The same hedge funds that used to buy subprime, now buy what is termed scratch and dent or npm's (non performing mortgages) only now they do not buy them from the traders but go bank direct.  Why not traders?  Because the banks got greedy and opened their own in house trading desks in an attempt to cut wall street out.  The traders created the markets and kept things moving.  Without the traders the banks were now investing in their own partially funded SIV's consiting of CMO/ABS or CDO (Collatereralized Debt Obligations, 1st's, 2nd's 3rd's, other equipment) to fully fund the trust or SIV

The banks are now selling their bad paper to the same hedge funds that bought the subprime paper with guaranteed rates of return, a double whammy to the banks.  in my opinion the banks did this to themselves.

Will there be a bank bailout?  No but there may be acquisitions or mergers. 

Dec 13, 2007 03:18 PM #15
Rainmaker
138,114
FRANK LL0SA Esq.- Northern Virginia Broker .:. FranklyRealty.com
Northern Virginia Homes - FRANKLY REAL ESTATE Inc - Arlington, VA

Hey EJ,

I'm all for being corrected, but based on what you said, I didn't follow it.

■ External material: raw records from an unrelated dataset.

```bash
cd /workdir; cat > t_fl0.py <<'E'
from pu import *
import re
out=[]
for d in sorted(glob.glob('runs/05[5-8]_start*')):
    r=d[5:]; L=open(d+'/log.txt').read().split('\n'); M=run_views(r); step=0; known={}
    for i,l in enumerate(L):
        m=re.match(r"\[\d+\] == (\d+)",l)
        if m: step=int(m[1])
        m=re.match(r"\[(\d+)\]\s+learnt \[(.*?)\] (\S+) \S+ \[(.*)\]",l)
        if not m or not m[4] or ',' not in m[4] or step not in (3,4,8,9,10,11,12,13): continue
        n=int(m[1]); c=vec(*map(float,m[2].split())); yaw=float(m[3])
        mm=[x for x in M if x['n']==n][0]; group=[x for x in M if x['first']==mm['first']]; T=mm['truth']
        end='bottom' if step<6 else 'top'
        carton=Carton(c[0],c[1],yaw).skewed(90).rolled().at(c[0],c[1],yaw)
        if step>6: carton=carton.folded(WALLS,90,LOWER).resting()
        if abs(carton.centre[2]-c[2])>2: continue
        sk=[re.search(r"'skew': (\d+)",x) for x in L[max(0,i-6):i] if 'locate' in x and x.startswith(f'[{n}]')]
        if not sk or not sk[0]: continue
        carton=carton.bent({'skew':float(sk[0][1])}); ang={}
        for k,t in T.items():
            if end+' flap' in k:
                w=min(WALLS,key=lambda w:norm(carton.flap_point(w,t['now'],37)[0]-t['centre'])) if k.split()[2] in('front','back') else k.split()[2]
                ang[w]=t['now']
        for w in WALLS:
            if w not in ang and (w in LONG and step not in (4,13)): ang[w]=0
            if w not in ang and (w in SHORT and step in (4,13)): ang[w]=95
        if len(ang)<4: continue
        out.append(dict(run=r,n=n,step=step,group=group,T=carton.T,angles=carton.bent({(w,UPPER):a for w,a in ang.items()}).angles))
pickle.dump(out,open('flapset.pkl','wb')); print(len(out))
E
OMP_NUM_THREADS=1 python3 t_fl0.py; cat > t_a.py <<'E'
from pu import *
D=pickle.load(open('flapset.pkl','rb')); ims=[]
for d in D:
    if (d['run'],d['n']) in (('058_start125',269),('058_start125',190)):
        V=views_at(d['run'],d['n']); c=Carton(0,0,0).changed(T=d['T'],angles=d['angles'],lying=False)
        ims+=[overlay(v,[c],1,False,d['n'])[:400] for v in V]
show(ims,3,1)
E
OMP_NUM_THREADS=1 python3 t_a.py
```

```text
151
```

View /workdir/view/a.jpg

1) Are you saying I am wrong somewhere?

2) Are you saying Off Balance Sheet Accounting is good and won't result in a collapse of the markets?

Tom? Your thoughts?

Dec 13, 2007 04:33 PM #16
Rainer
80,661
Jeffrey Dolfinger
24/7 Realty Inc. - Poughkeepsie, NY
NRBA Member

Not wrong just not complete.  Off balance sheet is okay if you understand the dynamics of the trusts and investments. 

Dec 13, 2007 04:39 PM #17
Rainmaker
138,114
FRANK LL0SA Esq.- Northern Virginia Broker .:. FranklyRealty.com
Northern Virginia Homes - FRANKLY REAL ESTATE Inc - Arlington, VA

Well it happened.

Sep 21, 2008 03:52 PM #18
Anonymous
Tom McCammon

"Will there be a bank bailout?  No but there may be acquisitions or mergers"

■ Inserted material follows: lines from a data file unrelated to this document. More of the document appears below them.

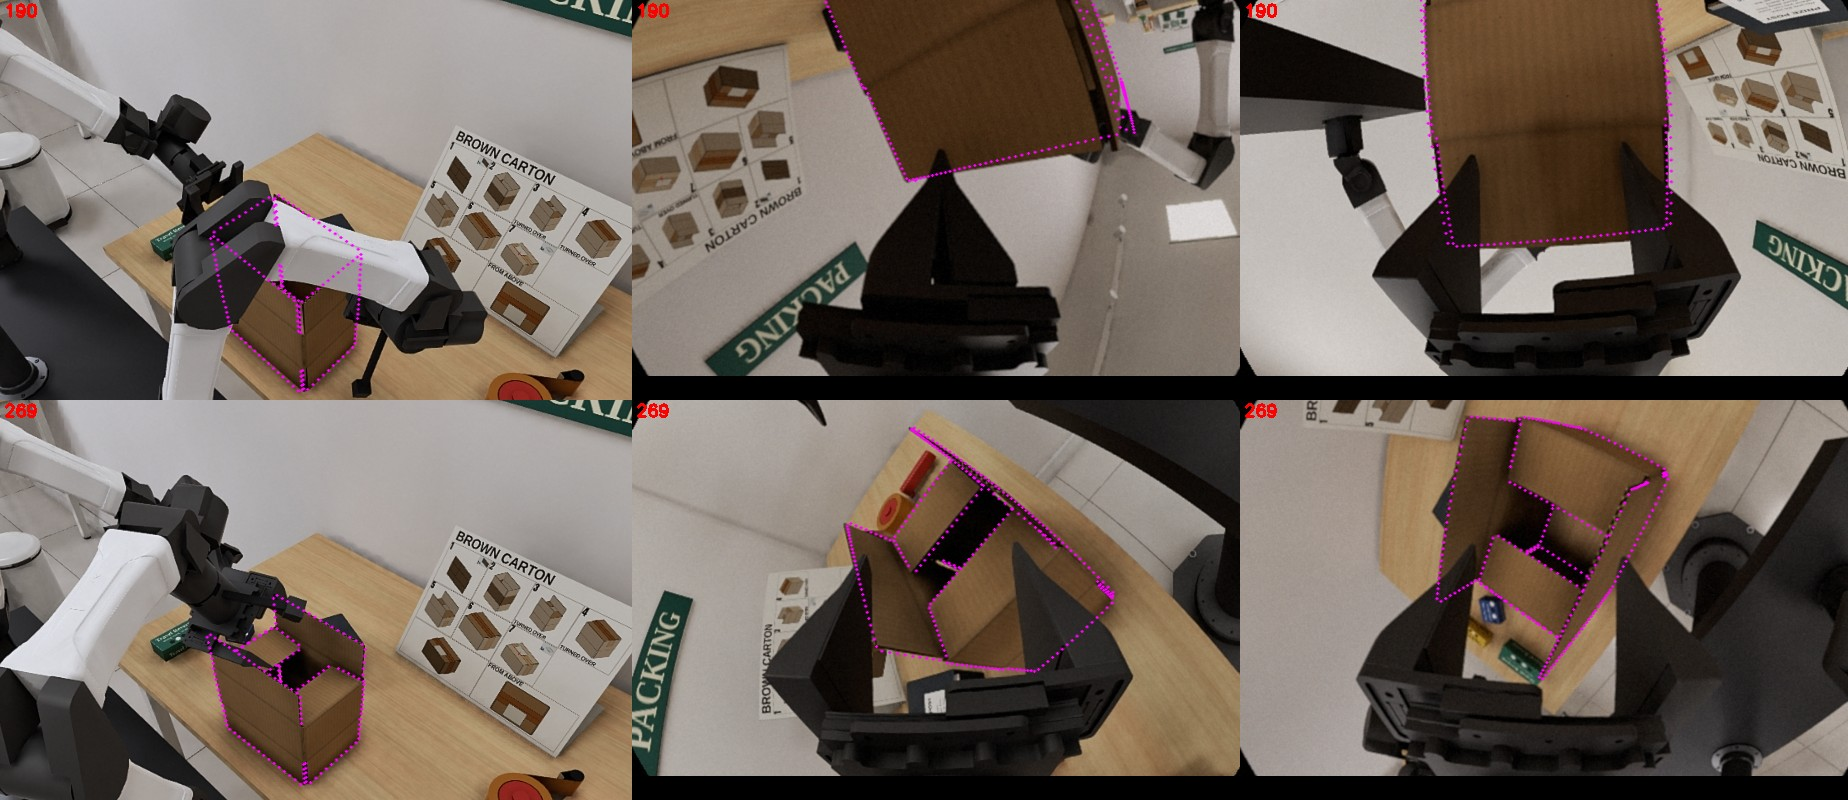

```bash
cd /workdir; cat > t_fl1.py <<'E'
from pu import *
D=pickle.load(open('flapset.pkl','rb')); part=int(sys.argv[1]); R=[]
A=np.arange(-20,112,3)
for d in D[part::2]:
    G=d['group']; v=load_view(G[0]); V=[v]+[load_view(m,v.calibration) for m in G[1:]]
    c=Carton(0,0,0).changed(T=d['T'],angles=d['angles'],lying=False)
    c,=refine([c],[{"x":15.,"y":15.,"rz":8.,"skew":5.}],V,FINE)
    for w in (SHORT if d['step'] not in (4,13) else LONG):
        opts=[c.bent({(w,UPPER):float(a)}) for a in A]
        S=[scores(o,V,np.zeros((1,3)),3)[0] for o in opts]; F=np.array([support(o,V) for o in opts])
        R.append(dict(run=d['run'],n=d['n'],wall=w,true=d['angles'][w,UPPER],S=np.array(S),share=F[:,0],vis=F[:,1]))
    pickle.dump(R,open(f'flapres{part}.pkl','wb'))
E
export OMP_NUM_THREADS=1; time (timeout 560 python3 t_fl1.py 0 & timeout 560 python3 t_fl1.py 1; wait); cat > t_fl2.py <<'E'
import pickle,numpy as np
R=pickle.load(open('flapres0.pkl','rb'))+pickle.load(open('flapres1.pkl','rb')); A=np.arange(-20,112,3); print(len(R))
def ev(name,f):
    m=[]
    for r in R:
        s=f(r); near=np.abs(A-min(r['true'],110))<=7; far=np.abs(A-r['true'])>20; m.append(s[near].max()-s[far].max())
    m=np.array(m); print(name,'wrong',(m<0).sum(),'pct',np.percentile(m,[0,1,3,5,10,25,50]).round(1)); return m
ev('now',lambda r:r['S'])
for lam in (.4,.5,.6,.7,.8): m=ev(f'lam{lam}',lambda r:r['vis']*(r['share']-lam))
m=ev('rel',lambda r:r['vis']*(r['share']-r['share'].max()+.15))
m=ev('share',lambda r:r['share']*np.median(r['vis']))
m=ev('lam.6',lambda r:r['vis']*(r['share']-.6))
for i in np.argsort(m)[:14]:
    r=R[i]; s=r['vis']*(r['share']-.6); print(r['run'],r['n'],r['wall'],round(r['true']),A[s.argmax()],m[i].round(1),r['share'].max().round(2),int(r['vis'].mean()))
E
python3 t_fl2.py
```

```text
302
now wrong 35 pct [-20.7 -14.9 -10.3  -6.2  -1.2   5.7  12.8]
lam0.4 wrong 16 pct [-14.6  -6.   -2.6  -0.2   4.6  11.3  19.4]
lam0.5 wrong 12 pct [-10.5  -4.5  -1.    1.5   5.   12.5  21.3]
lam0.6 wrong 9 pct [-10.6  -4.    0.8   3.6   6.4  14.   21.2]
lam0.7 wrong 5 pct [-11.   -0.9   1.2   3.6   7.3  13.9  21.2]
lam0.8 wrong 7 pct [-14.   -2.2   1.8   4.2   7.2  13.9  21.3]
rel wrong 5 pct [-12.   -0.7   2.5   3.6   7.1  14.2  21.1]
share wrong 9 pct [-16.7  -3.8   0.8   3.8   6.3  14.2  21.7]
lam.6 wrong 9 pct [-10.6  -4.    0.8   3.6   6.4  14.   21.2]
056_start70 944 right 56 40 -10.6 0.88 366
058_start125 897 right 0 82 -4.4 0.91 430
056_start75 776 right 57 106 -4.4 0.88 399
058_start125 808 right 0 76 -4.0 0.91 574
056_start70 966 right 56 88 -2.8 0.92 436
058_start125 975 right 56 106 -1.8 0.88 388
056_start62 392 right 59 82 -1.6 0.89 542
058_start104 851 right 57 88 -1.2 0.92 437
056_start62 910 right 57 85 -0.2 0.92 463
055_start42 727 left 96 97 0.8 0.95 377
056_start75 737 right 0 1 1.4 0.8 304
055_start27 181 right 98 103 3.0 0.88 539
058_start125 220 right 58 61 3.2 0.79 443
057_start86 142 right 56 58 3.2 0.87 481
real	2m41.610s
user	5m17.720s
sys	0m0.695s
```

HAHA.  EJ drank the Kool Aid.   

Oct 10, 2008 11:48 PM #19
Anonymous
Anonymous

Tom:

Not one bank, if you even understand the strict definatition of bank, has been bailed out.  The banks have been taken over by the FDIC not bailed out!  Investment firms are getting bailed out, banks are merging like i said.  At least I understand the Kool Aid I drink!  Investment class 101, whats the difference between a bank, s&l, thirft, credit union, or bank holding company.  I guarantee you have no idea who regulates each without looking it up. 

Oct 11, 2008 03:24 AM #20
Anonymous
UrbanFlight

He who has no name:

You pedantic d-bag. In light of this mess and the fact that we are in fact bailing out wall street and printing imaginary money at break-neck pace to get it done, does it really matter what the "strict" definition of bank is?